Sobre Everyman, de Philip Roth.

 

Oh, Death, thou comest when I had thee least in mind.

 

En The Professor of Desire (1977), una novela de la primera madurez de Philip Roth, encontramos una de sus clásicas escenas ambientadas en cementerios. Se trata del cementerio judío de Praga, adonde el narrador, David Kepesh, llega para visitar la tumba de Kafka. La emoción pronto embarga a Kepesh, que describe amorosamente las lápidas y los cantos rodados dispuestos sobre las tumbas; pero la mortalidad en sí es un hecho distante, esterilizado por el antiséptico de la historia. Cuando el personaje reaparece veintitantos años después, en El animal moribundo (2001), la muerte amenaza a una de sus ex amantes (cáncer) y, dada su edad, a él mismo. Ahora el asunto va en serio.“¿Qué se hace cuando, a los sesenta y dos años, uno se da cuenta de que las partes del cuerpo que hasta ahora eran invisibles (riñones, pulmones, venas, arterias, cerebro, intestinos, próstata, corazón) están por hacerse penosamente presentes, mientras que el órgano más conspicuo a lo largo de la vida de uno se retrae hacia lo insignificante?” Es una pregunta característica de los personajes de Roth y, para muchos, la única respuesta posible es la indignación.
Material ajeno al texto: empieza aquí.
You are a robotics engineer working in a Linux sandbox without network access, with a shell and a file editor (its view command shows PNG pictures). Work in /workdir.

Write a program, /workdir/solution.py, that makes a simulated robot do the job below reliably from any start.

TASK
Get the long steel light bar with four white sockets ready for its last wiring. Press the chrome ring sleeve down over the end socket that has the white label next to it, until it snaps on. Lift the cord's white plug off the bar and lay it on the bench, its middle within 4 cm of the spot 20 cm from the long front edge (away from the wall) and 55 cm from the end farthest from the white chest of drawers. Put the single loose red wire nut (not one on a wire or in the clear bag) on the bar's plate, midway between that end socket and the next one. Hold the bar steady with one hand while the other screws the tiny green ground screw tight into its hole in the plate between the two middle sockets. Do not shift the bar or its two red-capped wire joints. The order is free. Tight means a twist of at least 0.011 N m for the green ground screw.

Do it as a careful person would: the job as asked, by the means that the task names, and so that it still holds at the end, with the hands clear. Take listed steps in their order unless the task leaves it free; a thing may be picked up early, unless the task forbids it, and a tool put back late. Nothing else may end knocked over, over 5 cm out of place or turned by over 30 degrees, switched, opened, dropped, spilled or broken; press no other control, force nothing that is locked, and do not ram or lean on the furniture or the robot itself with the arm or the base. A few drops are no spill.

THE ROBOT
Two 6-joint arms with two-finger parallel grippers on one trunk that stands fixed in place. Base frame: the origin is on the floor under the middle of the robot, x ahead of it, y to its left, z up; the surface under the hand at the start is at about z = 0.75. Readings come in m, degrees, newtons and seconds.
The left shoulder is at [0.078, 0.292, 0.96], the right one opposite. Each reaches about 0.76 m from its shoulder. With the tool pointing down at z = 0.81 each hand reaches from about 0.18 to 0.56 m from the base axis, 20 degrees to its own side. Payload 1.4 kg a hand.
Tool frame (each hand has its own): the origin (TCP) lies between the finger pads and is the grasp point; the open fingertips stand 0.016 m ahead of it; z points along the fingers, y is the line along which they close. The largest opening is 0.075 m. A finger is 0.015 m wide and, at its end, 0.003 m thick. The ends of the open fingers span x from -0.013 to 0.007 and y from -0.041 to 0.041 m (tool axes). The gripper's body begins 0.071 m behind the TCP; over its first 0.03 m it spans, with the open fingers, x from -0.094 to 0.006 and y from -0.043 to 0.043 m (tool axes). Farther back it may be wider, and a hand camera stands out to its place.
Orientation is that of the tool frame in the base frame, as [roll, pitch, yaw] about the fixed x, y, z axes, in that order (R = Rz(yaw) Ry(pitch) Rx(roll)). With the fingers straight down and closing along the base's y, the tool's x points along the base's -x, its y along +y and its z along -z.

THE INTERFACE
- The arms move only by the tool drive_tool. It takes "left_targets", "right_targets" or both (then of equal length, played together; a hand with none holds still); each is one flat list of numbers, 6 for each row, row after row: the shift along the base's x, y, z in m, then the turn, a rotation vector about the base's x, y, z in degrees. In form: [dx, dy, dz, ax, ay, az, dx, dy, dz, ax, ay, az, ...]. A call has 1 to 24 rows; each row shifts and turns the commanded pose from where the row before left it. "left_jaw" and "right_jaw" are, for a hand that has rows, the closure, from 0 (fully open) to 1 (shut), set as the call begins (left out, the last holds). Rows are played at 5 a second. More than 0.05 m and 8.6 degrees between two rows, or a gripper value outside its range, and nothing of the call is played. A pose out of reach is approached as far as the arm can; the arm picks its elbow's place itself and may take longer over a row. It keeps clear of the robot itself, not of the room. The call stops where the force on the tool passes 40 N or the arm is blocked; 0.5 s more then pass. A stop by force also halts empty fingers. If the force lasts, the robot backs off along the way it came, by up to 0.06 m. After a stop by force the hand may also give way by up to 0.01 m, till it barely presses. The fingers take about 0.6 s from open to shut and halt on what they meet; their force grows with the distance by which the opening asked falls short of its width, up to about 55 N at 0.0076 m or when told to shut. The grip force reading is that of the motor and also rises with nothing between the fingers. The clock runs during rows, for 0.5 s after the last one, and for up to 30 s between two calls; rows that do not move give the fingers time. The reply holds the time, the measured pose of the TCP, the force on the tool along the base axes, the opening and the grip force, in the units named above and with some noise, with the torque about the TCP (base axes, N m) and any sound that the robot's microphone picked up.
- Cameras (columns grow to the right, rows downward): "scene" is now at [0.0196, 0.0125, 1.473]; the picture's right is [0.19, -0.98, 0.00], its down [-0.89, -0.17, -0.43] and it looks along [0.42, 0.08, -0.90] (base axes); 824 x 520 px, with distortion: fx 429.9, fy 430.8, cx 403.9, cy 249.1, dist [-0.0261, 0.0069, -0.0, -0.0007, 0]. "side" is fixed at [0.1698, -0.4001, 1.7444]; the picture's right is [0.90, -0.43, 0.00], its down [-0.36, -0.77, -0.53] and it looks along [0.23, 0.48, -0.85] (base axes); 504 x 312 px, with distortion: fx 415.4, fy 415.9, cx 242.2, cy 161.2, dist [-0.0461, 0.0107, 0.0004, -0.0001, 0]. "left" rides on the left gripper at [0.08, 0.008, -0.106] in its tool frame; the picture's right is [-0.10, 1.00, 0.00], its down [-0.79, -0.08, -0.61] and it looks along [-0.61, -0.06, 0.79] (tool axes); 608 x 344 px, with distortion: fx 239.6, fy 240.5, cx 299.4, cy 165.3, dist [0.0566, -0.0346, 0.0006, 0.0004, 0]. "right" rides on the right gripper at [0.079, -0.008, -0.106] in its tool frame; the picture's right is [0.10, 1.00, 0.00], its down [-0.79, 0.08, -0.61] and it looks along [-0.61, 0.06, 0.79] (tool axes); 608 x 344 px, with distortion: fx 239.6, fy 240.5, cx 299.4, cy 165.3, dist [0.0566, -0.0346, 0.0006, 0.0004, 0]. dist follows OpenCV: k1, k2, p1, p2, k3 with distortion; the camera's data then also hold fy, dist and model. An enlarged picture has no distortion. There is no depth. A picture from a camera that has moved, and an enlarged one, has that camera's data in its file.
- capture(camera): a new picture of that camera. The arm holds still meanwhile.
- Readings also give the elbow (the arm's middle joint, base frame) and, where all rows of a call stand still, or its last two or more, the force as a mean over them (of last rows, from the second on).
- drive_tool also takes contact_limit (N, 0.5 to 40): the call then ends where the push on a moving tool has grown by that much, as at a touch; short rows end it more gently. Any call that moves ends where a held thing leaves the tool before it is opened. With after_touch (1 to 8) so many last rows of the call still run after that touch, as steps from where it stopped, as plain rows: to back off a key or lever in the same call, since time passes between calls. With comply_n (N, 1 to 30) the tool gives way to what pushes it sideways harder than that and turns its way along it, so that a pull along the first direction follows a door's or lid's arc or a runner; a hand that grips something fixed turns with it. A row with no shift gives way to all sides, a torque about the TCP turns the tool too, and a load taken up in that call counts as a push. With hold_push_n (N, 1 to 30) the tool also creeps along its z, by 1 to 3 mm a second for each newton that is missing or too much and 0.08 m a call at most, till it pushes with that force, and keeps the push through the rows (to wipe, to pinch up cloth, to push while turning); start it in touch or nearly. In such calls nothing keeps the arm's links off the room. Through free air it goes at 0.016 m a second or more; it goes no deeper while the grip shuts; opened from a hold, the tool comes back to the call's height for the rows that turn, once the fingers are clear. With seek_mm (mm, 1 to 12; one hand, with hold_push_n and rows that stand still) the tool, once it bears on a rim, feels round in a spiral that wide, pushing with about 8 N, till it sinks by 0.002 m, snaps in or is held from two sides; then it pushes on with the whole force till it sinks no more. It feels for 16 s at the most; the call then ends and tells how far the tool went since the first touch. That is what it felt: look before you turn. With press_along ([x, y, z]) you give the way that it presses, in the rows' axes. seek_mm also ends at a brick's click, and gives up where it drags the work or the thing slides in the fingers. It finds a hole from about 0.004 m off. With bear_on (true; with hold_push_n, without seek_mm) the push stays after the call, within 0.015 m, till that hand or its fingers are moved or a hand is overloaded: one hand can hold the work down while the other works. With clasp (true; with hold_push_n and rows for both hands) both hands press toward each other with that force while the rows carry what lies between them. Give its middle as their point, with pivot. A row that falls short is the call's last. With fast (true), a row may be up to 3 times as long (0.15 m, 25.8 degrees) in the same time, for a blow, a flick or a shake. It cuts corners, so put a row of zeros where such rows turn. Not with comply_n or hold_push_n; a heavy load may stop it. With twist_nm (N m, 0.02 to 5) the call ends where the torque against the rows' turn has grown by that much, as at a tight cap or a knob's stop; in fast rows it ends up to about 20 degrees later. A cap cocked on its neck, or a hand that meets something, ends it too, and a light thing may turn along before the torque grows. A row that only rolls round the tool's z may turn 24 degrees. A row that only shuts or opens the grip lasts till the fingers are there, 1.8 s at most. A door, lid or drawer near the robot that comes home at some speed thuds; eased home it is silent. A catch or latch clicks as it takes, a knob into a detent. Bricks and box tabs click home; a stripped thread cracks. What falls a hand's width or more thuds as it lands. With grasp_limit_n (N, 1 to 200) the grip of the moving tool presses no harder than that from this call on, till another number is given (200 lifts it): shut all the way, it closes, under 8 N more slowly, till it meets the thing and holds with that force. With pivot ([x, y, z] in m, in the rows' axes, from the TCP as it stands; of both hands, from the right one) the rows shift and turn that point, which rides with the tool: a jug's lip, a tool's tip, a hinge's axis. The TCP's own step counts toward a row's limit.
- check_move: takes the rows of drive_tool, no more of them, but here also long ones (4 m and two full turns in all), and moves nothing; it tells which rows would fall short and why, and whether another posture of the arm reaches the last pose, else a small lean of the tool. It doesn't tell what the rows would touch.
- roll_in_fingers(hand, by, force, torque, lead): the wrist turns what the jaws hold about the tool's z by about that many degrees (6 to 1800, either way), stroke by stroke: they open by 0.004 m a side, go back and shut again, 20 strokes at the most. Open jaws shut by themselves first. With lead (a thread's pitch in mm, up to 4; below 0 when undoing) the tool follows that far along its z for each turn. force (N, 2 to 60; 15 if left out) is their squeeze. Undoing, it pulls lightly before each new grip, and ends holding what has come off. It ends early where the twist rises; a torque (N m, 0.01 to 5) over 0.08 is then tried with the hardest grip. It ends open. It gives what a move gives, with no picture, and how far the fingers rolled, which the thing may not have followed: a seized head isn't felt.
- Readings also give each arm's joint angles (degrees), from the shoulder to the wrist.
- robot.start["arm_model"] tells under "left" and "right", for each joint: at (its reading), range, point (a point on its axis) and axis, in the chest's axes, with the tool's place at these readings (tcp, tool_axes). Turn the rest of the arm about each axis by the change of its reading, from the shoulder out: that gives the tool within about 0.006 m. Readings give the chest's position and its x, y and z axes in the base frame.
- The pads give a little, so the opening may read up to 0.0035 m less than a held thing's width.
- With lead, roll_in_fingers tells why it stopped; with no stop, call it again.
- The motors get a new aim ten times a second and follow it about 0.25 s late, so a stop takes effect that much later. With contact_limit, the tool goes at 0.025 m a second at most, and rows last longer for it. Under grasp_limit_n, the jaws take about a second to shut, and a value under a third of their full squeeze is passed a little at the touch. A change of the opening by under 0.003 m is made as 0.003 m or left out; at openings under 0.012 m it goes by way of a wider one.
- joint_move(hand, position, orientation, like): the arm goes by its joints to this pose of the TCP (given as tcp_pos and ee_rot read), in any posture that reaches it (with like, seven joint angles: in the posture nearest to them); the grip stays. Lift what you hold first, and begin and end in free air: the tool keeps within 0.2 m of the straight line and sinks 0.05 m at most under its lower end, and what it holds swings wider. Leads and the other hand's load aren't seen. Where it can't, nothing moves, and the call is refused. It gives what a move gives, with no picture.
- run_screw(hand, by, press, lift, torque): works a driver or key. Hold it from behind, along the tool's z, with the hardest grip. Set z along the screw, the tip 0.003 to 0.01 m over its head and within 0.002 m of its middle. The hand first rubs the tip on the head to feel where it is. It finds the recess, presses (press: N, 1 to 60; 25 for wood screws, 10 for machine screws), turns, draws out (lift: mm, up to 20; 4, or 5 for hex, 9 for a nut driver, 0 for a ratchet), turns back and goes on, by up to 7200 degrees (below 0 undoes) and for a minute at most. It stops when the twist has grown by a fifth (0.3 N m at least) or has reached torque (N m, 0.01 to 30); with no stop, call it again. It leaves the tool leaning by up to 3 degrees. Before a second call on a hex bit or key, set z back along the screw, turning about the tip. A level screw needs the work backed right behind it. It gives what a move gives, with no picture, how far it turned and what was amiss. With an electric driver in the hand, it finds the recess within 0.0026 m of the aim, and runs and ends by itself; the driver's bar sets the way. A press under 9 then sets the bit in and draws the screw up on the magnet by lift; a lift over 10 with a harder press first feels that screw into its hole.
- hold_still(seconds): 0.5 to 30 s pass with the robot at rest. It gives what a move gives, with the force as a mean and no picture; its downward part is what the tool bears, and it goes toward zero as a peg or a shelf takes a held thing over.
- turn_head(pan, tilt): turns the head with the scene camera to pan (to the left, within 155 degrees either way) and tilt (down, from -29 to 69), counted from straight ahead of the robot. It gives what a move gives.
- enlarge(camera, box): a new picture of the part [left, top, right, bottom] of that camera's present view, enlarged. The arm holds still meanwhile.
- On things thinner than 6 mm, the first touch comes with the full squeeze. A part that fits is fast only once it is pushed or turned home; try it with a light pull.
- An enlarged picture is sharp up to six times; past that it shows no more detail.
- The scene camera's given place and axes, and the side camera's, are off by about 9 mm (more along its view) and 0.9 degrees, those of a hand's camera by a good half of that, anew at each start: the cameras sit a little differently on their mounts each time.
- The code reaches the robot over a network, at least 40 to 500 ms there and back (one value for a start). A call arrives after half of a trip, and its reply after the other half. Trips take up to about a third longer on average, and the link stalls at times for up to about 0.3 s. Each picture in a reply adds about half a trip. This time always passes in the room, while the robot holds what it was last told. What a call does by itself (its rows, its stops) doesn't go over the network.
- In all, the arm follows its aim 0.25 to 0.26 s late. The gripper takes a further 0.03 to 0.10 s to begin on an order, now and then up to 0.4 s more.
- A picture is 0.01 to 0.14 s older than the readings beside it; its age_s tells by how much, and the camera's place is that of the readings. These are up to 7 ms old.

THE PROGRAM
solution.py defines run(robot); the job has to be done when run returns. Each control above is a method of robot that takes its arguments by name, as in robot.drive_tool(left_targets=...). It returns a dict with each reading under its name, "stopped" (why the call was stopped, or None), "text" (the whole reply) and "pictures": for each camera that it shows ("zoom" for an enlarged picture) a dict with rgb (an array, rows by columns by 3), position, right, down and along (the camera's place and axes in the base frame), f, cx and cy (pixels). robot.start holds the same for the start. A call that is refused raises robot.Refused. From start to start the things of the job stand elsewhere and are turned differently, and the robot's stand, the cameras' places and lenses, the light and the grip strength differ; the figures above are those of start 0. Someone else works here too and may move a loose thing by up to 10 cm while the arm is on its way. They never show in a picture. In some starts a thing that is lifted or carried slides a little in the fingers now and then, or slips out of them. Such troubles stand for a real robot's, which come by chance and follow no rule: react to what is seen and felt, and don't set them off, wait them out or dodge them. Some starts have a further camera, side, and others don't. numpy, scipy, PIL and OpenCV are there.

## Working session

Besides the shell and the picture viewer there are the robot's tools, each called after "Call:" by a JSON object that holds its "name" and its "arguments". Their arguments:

La muerte se extiende lenta pero incontenible por las novelas tardías, como petróleo derramado en el agua. Penetra en el centro de La mancha humana y se ve firme en el horizonte de La conjura contra América. La muerte es, fabulosamente, la idea fija del nihilista salvaje que protagoniza El teatro de Sabbath, Mickey Sabbath, un personaje tan hastiado que quiere morir, aunque lo traiciona un pulso secreto.“No podía hacerlo, la puta madre no podía hacerlo, no podía morirse. Todo lo que odiaba seguía ahí”; frases que recuerdan el duro “no puedo seguir, voy a seguir” de Beckett. El teatro… explora el deseo contrariado de extinguirse (en una escena que irradia simbolismo, Sabbath visita la tumba de su amante y se masturba sobre la tierra), pero Roth no desatiende en otras novelas la contrariada extinción del deseo. En los años noventa, Nathan Zuckerman, su álter ego y narrador recurrente, el otrora artista-cabrío que en The Ghost Writer afirmaba que un escritor debe tener “sangre en el pene”, el gran Zuckerman quedó, tras una operación de próstata, impotente. Eros y Tánatos, una pareja tradicionalmente viciosa, son en Roth algo mucho peor, un matrimonio siempre en conflicto; Roth habla, por ejemplo, de la “penetrante individualización, la singularidad sublime, que marca un nuevo encuentro sexual o relación amorosa y que es lo opuesto a la despersonalización entumecida de la enfermedad mortal”.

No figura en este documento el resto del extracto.